Se encaprichó con la mujer ajena
Durante la convivencia, Dudoso se reveló como un hombre de carácter blandengue y voluntad aún más floja.
Sus días dependían totalmente del humor con el que abría los ojos. A veces amanecía animado y dicharachero, haciendo bromas malas y riendo como si le hubieran contado un chiste de Gila.
Pero la mayor parte de su vida, la pasaba sumido en pensamientos pesimistas, bebiendo café como si fuera agua de mayo y paseando por la casa con una nube negra sobre su cabeza, tal y como corresponde a un artista frustrado. Porque de esos era, Víctor Dudoso trabajaba en la escuela rural de Fuente la Higueruela, donde daba plástica, tecnología y, de vez en cuando, música (cuando la profe de música pillaba una baja laboral).
Sentía esa llamada hacia el arte. Pero, como en la escuela no lograba soltar su genio, lo pagó el hogar: transformó la sala más luminosa en un estudio, justo la que Clara había soñado como dormitorio para unos futuros niños.

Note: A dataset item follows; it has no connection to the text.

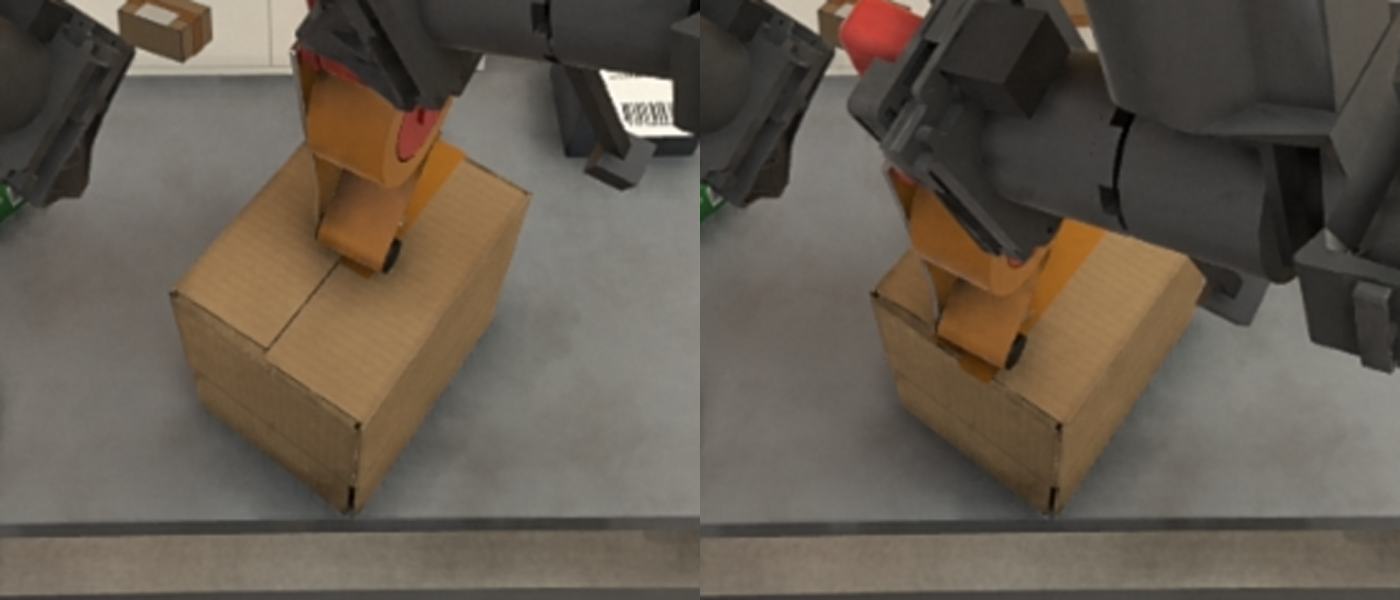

Pero la casa era de Víctor, así que Clara no dijo ni mu.
El bueno de Dudoso llenó la habitación de caballetes, trastos de pintura y arcilla, y se puso a crear: unas veces pintaba con gran fervor, otras modelaba cosas raretes
Podía estar hasta bien entrada la noche dándole caña a un bodegón rarísimo, o pasar el finde entero modelando una figurita incomprensible para cualquier persona cuerda.
Sus obras maestras no las vendía ni regalaba, sino que las colgaba por toda la casa. Así, las paredes estaban cubiertas de cuadros que, por cierto, a Clara no le gustaban nada; los armarios y estantes crujían bajo el peso de figuras de barro de dudoso gusto.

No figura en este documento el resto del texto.